Food News

Orana is coming to Sydney for four weeks

Chef-owner Jock Zonfrillo is bringing his ground-breaking Adelaide restaurant, where native ingredients take centre stage, to the former Longrain space.
Orana's Jock Zonfrillo

Orana's Jock Zonfrillo.

Photo: Jacqui Way

Adelaide restaurant Orana is heading to Sydney, albeit temporarily. Chef-owner Jock Zonfrillo and his ground-breaking menu will be in the Harbour City from 16 August to 15 September.

And the site? He’s taking over the Surry Hills basement venue that, until last Sunday, housed modern Thai restaurant Longrain.

But the Sydney residency is not just about the food. Zonfrillo is on a mission to spread the word about The Orana Foundation, an organisation founded by the chef to preserve and research native Australian ingredients and the heritage of Indigenous food culture.

“This is not just about opening a fancy restaurant for four weeks,” says Zonfrillo. “It’s about raising awareness of what we’re doing with The Orana Foundation – and food is the vehicle to changing perceptions about minds about Indigenous culture.”

The foundation, which counts The University of Adelaide and the Botanic Gardens of South Australia among its partners, is working with Indigenous communities to develop a database of edible native plants, and investigating how they can be grown commercially.
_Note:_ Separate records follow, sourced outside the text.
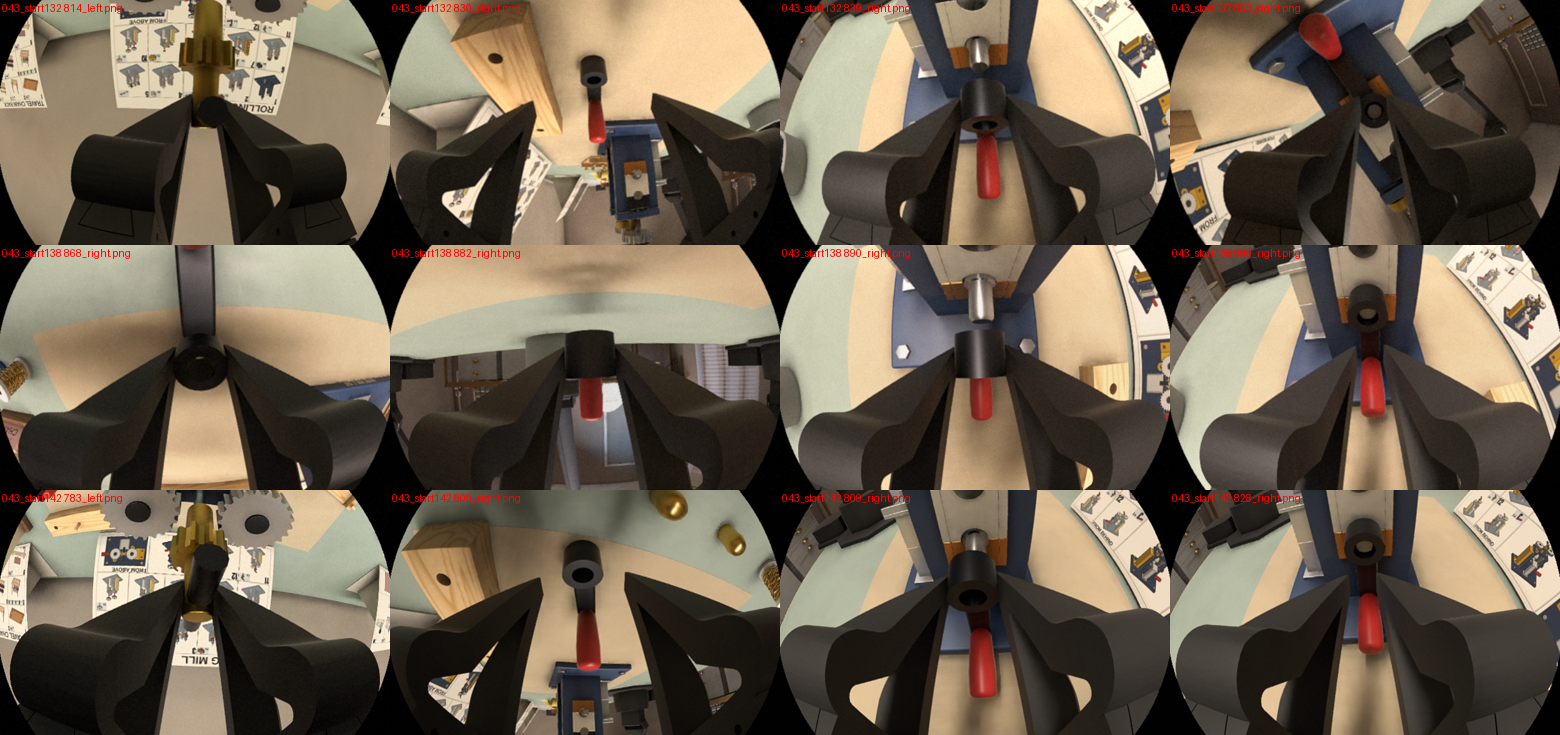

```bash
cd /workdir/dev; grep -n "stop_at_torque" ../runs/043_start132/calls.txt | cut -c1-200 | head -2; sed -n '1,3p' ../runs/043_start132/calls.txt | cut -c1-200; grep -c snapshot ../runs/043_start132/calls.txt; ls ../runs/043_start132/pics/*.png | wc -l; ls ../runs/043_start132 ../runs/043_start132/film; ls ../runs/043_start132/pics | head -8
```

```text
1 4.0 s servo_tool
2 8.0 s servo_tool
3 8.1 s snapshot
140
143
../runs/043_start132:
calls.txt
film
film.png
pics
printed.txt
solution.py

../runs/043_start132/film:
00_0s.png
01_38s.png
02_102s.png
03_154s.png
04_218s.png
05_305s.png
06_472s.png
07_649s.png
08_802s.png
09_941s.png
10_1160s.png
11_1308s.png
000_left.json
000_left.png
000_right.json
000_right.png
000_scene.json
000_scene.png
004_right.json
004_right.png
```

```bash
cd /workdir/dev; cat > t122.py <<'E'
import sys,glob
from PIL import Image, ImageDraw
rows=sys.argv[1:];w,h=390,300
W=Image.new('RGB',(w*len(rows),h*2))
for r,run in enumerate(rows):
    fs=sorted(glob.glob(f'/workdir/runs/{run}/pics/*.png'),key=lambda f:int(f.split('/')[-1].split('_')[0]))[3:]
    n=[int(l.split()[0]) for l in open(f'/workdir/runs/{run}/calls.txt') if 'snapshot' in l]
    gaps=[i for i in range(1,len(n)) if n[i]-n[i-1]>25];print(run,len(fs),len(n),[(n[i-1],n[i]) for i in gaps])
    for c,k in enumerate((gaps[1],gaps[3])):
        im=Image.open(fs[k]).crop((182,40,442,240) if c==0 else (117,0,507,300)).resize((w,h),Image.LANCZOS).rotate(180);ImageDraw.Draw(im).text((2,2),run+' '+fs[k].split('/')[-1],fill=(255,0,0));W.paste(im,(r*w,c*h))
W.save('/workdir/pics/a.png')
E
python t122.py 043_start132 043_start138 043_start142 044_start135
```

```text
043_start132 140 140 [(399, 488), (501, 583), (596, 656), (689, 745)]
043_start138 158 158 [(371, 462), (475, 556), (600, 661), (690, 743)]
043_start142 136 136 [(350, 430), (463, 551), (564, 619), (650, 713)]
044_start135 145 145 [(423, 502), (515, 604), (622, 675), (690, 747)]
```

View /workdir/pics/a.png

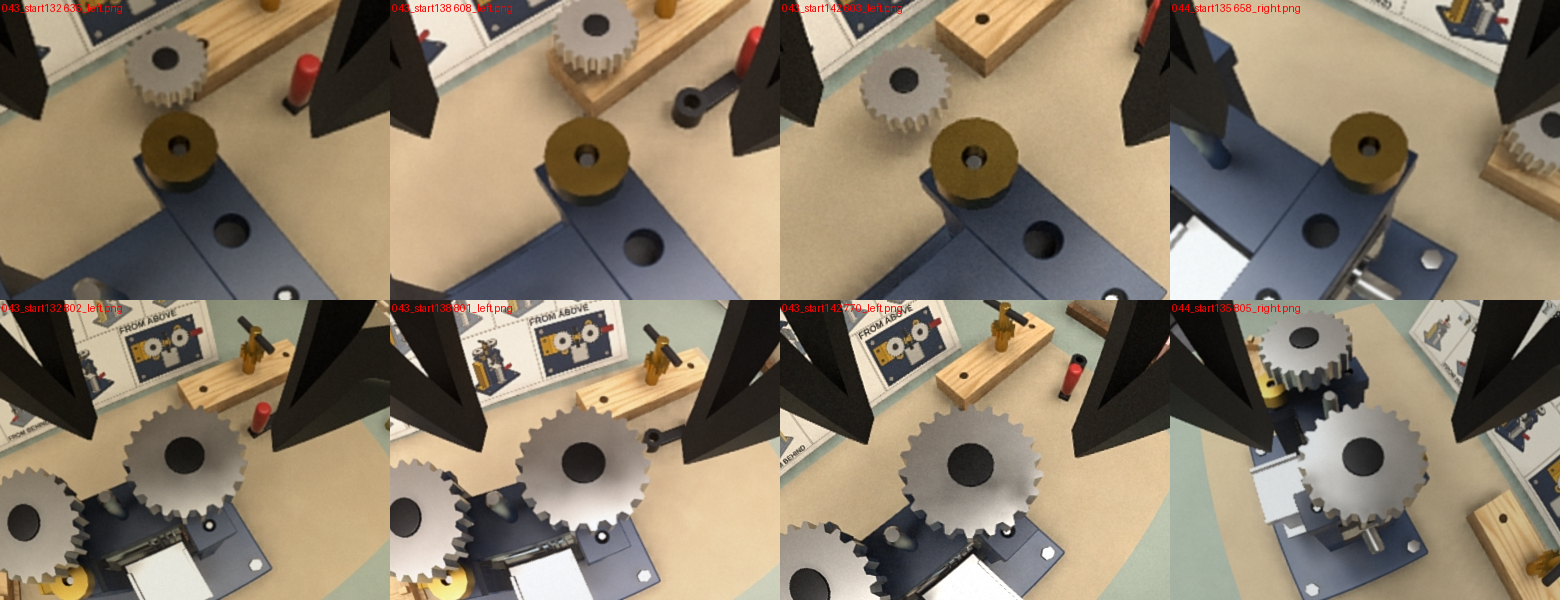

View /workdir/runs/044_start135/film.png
The Scotsman, who moved to Australia in 2000, says Australian restaurants have come a long way from the “bush tucker” era of the ’90s. “It’s important to engage with Indigenous ingredients in a real way, not a tokenistic way,” says Zonfrillo. At Orana (ranked third on the Gourmet Traveller 2019 Restaurant Guide), the 18-course dégustation menu is all excitement and innovation, weaving from plates of pickled kohlrabi stuffed with Dorrigo pepper, crocodile consommé flavoured with Geraldton wax, and marron dressed with native honey, macadamia and green ants. But the menu never loses sight of the need for things to taste good.

Critically, it’s the people behind Orana – the chefs, the floorstaff – that make up the sum of its parts. So Zonfrillo is shutting up the Adelaide restaurant for four weeks, and bringing the whole team to Sydney, too. “There’s no way I could do it without them. We want our best team in Sydney,” says Zonfrillo. It’s a huge financial gamble – there’s travel and accommodation costs for all his staff for a month. “It’s a very expensive operation. It’s almost cost-prohibitive,” he says.

Factor in too that Zonfrillo and his team have been preserving, bottling and fermenting dozens of native ingredients for the past six months (he rattles off a mind-boggling list – twelve types of eucalypt, sea parsley, cinnamon myrtle, strawberry gum, bush lemongrass, gubinge [Kakadu plum] harvested from Nyulnyul land in the Kimberley region).

These overheads might explain the $350 price tag for a seat at the Orana Sydney table, almost $100 dearer than its dinner tasting menu in Adelaide. But Zonfrillo is putting his money where his mouth is – 10 per cent of the pop-up restaurant’s profits will go towards The Orana Foundation.

It’s an ambitious project, and Zonfrillo is nervous. He’ll be on the pans six days a week, with Mondays off to spend time with his young family. But he’s determined. “This is about making change,” he says. “It’s to bring about a different viewpoint to the diner, one conversation at a time.”

Orana’s Sydney residence runs from 16 August to 15 September at 85 Commonwealth St, Surry Hills, NSW. Open for lunch Thu–Sat, and dinner Tue–Sun, $350 for the food menu, payable at time of booking.

Bookings will open online from 9 July, 9am AEST. Bookings for all tables will be made available at once. Bookings can be made for tables of two, four, six or eight. There are also two private dining rooms that can accommodate 12 and 16 diners each. For bookings, go to restaurantorana.com.